一瞬の間、肩を小刻みに震わせた沙耶だったが、すぐに落ち着いたように息を吐いた。
そして顔を上げ、俺たちを真摯な瞳で見据え、コクリと頷いてくれた。
「……わかったわ」
「ありがとう」
沙耶の手を、ゆりがそっと両手で包みこんだ。ゆりの両手の温もりを感じたのか、沙耶はまたハッとした顔をゆりに向ける。驚いたような表情で自分の手を包み込むゆりの両手を見詰めたが、やがて沙耶の表情もふっと柔らかくなり、大人しくベッドの中へと身を沈めてくれた。

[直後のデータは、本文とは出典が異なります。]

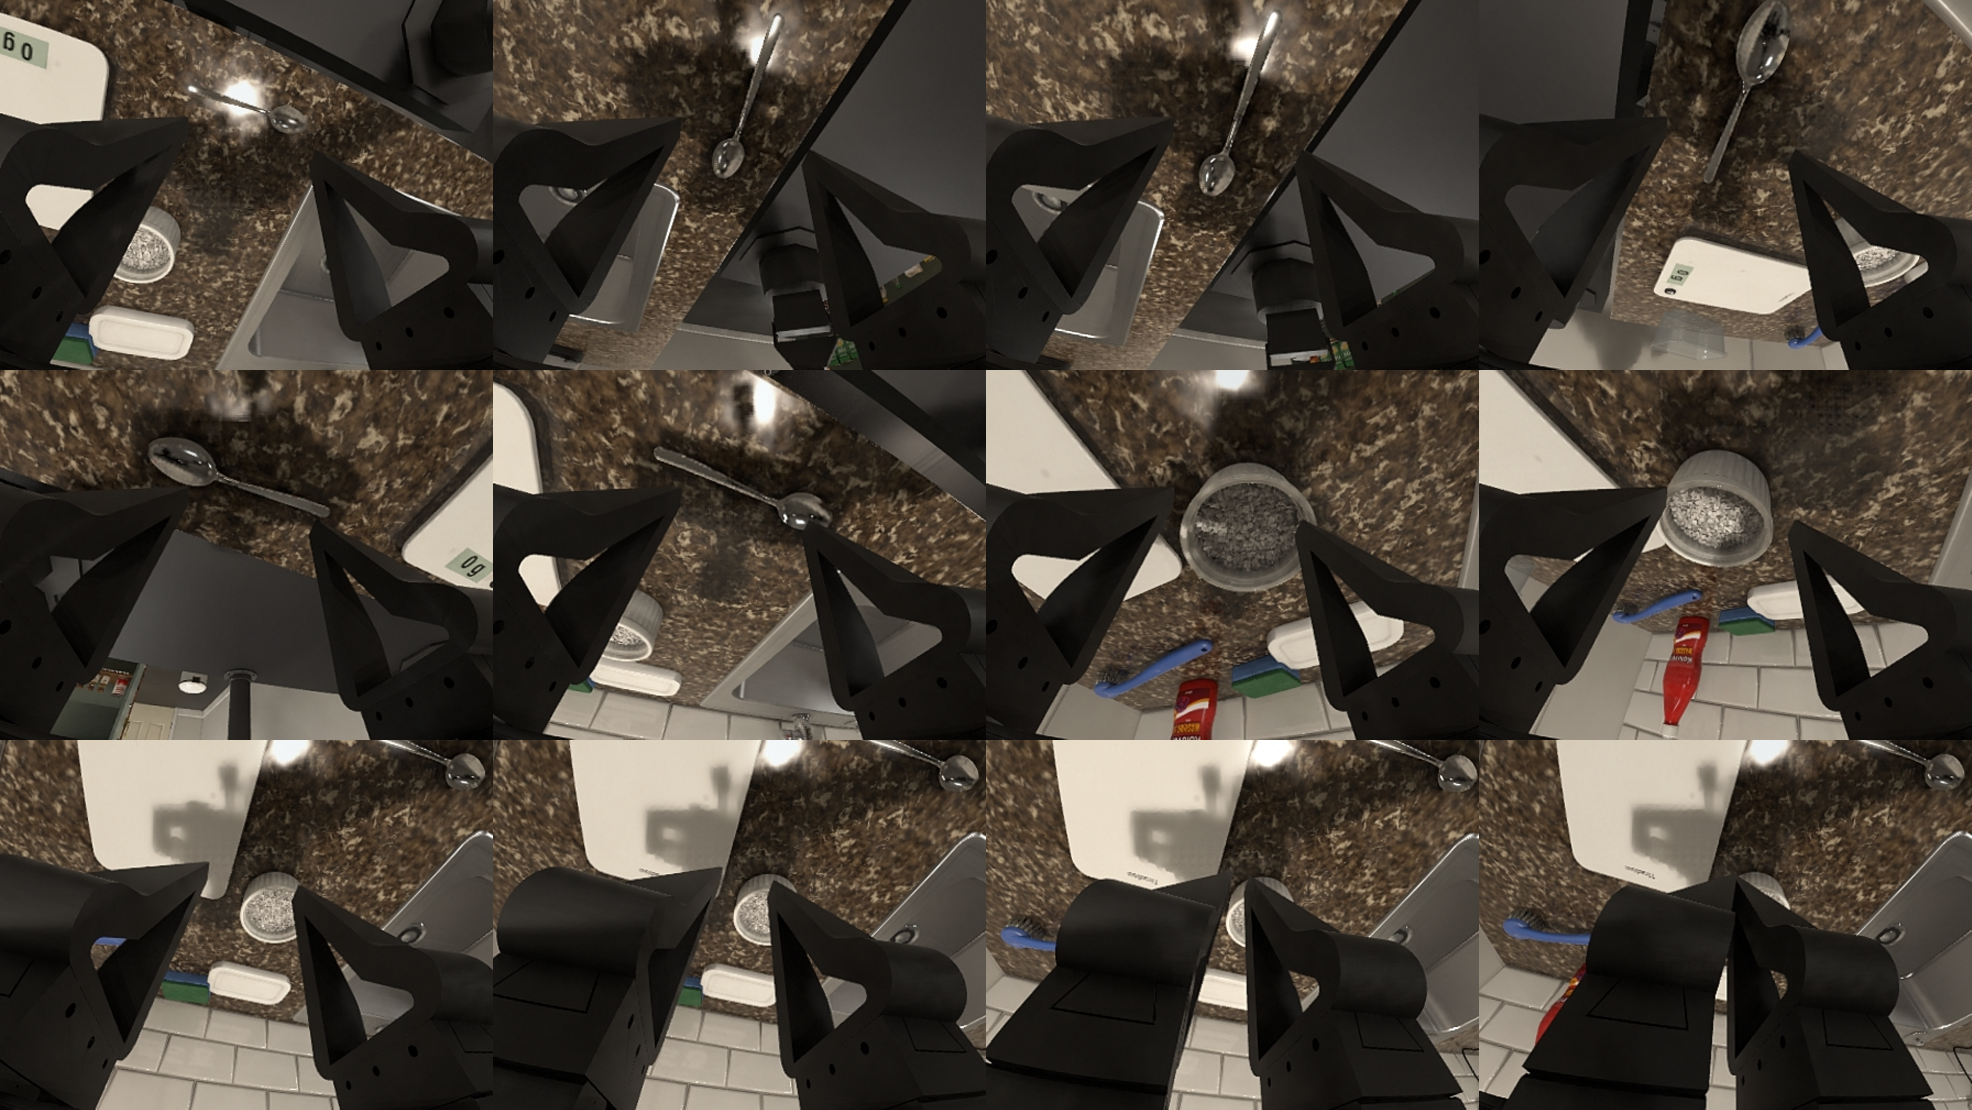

ベッドに寝た沙耶を置いて医務室を出た俺とゆりは、扉を閉じたと同時に、肩を並ばせた互いに視線を向け合う。
それは、俺たちの決意に満ちた瞳だった。
「必ず、無事に終わらせるわよ」
「勿論だ」
俺たちは頷き合い、こつんと拳をぶつけ合う。
まるで、パートナーとしての沙耶と俺みたいだった。だけど、今回は違う。俺はゆりと共に、そして戦線の仲間たちと共に、必ず奏を探し出すと決意する。そして俺たちと一緒に居ると約束してくれた奏との時間を今度こそ手に入れるために。